Joe
- Type: Online newspaper
- Owner: JOE Media Group
- Founder: Niall McGarry
- Publisher: JOE Media Group
- Editor: Ros Madigan
- Founded: 2010
- Headquarters: Dublin
- Circulation: 2 million unique visitors per month
- Website: joe.ie; joe.co.uk;

= Joe (website) =

Irish website

JOE (JOE.ie and JOE.co.uk) is a millennial-focused distributed social media publisher in Ireland and the United Kingdom, with over 2 million unique visitors per month. It is owned by Greencastle Media Group, which is itself owned by David Sefton, John Quinlan and Paul O'Donohoe.

== Background ==
The publisher's original website Joe.ie was founded by Irish entrepreneur Niall McGarry. It was founded in 2010 and nominated in October of that year for a Golden Spider Award in the One to Watch category. Irish showbiz website Goss.ie described it as "more influential" than traditional media in August 2016. SportsJOE.ie was launched in 2014, as an offshoot of JOE.ie, offering "in-depth analysis". Daily Telegraph and Sunday Independent sports columnist Dion Fanning moved to the site in 2015. In November 2016, The Advertising Standards Authority for Ireland upheld a complaint about an advert for Sprite which was featured on the site. Her.ie is a related website aimed at young women in Ireland. HerFamily.ie also forms part of the publishing group. Joe Media Ltd. entered examinership (equivalent to administration in other countries) in May 2020, after a pre-tax loss of losses of €10 million and €1 million in 2019 and 2018 respectively, and following accusations in 2019 that Joe Media had been using click farms to fraudulently exaggerate audience numbers. Joe Media exited examinership in October 2020, after being purchased by the private equity group Greencastle Capital for €10.5 million.

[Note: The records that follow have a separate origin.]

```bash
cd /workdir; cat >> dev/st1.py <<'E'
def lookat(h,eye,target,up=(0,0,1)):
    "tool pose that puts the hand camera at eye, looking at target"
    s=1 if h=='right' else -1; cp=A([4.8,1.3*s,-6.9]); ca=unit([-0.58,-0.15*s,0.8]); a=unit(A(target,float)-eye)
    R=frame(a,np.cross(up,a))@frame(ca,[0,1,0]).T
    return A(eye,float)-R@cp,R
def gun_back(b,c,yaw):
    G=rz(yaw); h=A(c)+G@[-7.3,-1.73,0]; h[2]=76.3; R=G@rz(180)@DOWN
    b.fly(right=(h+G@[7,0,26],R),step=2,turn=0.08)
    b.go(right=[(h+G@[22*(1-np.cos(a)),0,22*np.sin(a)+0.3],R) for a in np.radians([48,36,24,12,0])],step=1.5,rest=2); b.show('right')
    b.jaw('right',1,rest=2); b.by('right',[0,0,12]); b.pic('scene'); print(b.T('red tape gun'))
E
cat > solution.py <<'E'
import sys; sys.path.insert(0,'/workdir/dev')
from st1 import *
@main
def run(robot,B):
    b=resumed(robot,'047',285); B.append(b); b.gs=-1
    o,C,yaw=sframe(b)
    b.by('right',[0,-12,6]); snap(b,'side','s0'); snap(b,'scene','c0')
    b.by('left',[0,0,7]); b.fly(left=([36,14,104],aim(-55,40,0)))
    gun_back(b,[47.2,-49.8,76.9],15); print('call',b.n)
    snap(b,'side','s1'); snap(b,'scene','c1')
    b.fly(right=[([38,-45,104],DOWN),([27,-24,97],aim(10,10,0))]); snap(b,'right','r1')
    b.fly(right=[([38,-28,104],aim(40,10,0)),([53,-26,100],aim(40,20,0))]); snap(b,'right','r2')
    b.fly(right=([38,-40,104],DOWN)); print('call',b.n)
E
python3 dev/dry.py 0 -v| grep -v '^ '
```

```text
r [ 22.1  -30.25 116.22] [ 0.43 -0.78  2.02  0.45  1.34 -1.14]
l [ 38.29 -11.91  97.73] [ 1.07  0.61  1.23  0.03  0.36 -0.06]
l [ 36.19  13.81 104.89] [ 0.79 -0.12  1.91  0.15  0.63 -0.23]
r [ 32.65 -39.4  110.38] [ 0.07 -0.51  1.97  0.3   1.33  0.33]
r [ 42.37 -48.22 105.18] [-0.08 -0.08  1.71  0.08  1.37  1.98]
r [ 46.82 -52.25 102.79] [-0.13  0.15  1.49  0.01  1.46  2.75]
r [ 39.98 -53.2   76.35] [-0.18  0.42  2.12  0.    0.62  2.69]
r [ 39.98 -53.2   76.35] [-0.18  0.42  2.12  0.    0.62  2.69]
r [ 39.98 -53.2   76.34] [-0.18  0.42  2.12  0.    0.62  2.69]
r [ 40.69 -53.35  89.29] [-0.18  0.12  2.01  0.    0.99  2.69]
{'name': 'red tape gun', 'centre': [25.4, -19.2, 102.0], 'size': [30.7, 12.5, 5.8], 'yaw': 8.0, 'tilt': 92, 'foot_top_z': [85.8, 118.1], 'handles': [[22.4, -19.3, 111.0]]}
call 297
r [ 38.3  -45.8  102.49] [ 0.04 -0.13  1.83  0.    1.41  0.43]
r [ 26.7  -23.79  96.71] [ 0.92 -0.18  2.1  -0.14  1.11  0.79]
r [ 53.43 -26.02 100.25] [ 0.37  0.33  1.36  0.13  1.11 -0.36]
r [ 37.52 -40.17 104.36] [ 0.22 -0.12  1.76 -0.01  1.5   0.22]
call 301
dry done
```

In February 2024, Niamh Geoghegan took on the role of Managing Director of JOE Media Group, having formerly been its Head of Creative Strategy. Ros Madigan, was announced as Head of Content and Social Strategy, leading the strategic content output of all seven brands currently under the Irish arm of JOE Media Group [JOE, Sports JOE, Her, Her Family, Lovin Dublin, Lovin Ireland & Gay Star News].

== JOE.co.uk ==
JOE.co.uk was launched for the United Kingdom market in September 2015 with Tony Barrett of The Times and former footballer Ledley King among the contributors.

BBC political researcher Joey D'Urso cited content from JOE.co.uk, such as a video superimposing Labour leader Jeremy Corbyn's face onto that of the rapper Stormzy while the leader appears "to rap a list of policies", as an example of viral social media content which helped Labour's standing in the 2017 general election (especially among the youth), but which was not directly funded by the party itself.

In 2018, the company hired Brian Whelan from Channel 4 News to oversee video operations and the BBC's Simon Clancy to run their podcast shows.

In 2020, JOE and Swedemason won the 2020 "Content Creator of the Year" award in The Drum's online media awards for their viral videos of mashing up politicians' words to fit a song.

==PoliticsJOE==
PoliticsJOE is the political stream for the media company. Previously led by Oli Dugmore, who left in October 2025. PoliticsJOE had the most popular political video of 2019, with over 40 million views. During the 2024 United Kingdom general election, the PoliticsJOE podcast had the fifth largest average viewership of UK political podcasts on YouTube.

PoliticsJOE also presents PoliticsJOE Podcast, where Oli Dugmore, Ava Santina and Ed Campbell discuss political and news events sometimes several times a week.

On 3rd July 2026, the parent company of Joe (JMG Media Limited) went into liquidation.